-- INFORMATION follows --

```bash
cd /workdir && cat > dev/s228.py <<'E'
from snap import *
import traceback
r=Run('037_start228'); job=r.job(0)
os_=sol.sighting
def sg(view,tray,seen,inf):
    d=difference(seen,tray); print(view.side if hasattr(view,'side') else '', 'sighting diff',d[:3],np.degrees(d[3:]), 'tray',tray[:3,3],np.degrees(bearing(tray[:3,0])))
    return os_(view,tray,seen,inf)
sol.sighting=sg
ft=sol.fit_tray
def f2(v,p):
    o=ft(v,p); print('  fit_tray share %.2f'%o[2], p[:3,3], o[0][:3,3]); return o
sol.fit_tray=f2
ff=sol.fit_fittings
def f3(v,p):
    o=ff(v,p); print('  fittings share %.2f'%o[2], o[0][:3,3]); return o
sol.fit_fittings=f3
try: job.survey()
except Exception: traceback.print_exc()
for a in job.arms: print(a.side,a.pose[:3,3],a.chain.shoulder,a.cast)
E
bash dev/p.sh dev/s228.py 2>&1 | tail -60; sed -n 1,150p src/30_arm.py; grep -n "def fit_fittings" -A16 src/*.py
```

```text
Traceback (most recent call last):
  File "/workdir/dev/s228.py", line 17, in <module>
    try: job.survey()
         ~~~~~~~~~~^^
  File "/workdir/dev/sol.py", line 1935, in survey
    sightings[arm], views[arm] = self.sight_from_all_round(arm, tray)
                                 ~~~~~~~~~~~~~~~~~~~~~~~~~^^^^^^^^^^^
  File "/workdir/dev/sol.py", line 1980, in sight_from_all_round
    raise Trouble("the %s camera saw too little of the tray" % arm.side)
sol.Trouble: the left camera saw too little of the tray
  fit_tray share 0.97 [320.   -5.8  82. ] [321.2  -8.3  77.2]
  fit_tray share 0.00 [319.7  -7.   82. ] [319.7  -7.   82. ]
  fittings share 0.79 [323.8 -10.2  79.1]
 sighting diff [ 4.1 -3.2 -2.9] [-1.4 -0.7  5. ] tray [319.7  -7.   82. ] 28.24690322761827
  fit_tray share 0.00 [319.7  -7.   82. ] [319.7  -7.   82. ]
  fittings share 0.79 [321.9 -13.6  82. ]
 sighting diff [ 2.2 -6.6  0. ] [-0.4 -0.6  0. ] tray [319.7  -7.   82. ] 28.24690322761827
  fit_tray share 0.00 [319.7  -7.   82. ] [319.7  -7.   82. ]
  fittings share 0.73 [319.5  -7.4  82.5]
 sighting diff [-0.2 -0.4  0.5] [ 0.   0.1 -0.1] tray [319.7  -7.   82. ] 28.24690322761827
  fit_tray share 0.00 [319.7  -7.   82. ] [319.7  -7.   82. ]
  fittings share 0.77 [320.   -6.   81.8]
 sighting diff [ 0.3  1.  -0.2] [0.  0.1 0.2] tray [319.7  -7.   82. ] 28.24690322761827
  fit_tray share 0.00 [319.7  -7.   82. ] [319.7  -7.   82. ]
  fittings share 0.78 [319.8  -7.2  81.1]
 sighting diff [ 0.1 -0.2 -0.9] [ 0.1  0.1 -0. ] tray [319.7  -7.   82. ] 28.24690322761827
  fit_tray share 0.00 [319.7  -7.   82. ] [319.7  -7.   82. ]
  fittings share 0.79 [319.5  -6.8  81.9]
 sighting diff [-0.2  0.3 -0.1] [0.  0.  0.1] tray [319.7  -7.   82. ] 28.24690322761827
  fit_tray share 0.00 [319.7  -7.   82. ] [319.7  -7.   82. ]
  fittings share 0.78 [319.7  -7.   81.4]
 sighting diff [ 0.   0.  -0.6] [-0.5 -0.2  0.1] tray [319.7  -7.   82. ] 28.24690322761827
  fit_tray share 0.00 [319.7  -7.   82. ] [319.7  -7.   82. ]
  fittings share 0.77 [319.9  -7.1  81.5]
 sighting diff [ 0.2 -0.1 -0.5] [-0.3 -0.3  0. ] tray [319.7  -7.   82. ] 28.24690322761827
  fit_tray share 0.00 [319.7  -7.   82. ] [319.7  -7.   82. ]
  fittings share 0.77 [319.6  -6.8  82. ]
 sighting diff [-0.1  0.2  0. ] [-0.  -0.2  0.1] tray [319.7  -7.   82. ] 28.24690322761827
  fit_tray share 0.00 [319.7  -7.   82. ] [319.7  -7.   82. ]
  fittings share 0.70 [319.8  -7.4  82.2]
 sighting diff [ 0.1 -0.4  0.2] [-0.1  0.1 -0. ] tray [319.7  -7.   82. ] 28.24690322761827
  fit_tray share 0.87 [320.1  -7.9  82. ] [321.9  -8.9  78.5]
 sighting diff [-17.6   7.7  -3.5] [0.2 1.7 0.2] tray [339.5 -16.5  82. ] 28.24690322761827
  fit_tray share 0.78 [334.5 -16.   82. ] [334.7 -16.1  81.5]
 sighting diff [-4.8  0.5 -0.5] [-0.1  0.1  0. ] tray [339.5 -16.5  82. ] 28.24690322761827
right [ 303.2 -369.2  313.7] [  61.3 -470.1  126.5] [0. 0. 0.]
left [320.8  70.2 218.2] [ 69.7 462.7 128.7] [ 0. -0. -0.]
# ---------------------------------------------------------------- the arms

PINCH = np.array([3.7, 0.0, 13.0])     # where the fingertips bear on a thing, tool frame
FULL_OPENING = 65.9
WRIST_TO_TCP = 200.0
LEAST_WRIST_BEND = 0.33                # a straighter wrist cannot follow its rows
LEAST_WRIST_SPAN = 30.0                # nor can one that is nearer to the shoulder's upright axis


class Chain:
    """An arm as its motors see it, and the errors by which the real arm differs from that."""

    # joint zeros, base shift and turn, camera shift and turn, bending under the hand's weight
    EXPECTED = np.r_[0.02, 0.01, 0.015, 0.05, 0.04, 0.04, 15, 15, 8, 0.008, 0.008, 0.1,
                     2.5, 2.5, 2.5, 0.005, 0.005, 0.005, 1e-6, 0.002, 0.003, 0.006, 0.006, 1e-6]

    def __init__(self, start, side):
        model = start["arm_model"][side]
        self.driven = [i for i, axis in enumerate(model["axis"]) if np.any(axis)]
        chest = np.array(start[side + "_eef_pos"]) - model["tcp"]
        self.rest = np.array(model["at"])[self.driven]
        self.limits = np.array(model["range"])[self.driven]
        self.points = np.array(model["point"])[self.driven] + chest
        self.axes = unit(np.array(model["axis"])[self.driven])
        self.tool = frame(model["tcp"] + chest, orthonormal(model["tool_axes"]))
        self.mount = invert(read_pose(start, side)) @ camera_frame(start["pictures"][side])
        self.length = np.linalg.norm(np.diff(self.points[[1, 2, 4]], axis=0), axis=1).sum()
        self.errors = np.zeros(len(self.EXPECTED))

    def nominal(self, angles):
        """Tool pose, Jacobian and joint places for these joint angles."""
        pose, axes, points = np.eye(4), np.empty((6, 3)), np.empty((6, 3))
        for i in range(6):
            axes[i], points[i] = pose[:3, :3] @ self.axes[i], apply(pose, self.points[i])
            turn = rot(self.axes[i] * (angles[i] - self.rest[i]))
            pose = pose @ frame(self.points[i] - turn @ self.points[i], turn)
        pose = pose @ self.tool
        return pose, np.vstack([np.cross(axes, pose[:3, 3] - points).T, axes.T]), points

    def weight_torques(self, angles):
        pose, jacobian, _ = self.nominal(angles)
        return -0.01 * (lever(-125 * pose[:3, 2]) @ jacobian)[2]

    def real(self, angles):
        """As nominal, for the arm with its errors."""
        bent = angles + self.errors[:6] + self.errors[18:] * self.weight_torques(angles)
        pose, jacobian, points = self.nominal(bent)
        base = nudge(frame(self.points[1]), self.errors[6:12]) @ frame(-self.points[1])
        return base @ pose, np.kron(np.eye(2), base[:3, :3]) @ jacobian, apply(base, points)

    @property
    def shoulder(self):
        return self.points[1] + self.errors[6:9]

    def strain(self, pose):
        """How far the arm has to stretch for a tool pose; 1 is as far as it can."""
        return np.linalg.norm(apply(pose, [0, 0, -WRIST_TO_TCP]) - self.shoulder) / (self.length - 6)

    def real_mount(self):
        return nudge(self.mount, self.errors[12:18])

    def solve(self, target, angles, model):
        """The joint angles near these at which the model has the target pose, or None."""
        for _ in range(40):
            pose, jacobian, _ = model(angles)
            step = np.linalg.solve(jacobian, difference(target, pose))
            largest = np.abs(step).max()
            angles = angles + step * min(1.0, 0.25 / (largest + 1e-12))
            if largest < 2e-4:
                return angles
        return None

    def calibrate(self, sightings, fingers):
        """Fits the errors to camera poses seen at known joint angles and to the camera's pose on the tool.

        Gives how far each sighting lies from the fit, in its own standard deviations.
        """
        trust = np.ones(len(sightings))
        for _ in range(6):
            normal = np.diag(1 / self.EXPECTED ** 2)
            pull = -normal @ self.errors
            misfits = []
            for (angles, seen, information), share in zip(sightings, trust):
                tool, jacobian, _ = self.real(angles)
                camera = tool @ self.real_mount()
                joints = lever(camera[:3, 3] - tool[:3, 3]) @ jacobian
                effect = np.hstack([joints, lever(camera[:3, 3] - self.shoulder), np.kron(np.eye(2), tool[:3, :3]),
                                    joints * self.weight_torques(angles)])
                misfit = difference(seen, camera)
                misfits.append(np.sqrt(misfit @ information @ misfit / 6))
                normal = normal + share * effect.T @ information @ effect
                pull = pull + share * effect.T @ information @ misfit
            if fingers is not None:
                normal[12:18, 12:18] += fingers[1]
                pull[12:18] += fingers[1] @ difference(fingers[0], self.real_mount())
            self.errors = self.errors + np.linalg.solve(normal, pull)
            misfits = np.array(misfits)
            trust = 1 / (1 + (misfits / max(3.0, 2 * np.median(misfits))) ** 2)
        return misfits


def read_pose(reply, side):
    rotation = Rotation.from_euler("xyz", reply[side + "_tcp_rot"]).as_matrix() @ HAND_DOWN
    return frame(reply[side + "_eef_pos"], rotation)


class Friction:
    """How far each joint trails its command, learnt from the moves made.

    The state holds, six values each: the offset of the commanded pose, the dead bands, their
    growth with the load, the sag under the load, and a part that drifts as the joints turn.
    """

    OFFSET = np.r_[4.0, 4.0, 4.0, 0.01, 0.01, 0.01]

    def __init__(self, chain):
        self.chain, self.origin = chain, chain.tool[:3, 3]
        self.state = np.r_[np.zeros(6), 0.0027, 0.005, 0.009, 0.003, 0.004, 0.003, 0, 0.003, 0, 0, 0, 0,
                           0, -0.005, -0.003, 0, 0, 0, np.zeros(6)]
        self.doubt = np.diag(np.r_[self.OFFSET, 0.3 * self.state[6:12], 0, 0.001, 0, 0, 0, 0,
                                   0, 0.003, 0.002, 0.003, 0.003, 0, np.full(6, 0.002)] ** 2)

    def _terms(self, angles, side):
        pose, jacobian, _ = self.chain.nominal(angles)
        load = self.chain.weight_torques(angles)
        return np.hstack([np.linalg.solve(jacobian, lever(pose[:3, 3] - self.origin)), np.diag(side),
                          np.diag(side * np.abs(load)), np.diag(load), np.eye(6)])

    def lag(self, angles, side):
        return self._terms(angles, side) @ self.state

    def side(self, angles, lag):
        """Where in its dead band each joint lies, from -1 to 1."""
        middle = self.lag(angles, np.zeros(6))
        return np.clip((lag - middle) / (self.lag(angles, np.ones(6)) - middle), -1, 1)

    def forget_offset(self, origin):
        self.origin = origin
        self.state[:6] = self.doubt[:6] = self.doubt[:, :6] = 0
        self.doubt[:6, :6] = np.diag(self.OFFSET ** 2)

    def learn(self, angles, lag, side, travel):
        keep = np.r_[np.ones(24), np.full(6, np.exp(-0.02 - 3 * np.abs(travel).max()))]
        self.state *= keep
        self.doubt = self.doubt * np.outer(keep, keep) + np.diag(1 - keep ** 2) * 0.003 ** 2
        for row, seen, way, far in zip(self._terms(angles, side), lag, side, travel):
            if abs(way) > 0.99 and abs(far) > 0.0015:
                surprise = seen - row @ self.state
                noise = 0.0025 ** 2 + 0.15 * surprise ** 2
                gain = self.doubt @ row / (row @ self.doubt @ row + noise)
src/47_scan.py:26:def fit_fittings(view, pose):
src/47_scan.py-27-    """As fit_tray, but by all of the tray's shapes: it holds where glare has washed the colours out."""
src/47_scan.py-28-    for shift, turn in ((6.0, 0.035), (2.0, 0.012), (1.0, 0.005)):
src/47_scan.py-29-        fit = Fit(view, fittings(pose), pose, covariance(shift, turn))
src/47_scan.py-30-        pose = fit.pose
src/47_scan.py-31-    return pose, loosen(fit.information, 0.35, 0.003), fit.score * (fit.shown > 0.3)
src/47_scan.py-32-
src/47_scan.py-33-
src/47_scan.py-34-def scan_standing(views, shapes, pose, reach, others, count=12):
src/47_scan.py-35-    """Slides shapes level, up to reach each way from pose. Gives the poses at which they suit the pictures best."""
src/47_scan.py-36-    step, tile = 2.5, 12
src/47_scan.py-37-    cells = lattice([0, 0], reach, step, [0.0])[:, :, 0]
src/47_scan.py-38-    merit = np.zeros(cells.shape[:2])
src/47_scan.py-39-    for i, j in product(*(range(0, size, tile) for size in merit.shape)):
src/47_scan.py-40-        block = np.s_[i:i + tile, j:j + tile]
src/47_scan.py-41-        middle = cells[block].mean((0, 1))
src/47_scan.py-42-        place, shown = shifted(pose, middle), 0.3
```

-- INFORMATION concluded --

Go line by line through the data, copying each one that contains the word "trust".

        trust = np.ones(len(sightings))
            for (angles, seen, information), share in zip(sightings, trust):
            trust = 1 / (1 + (misfits / max(3.0, 2 * np.median(misfits))) ** 2)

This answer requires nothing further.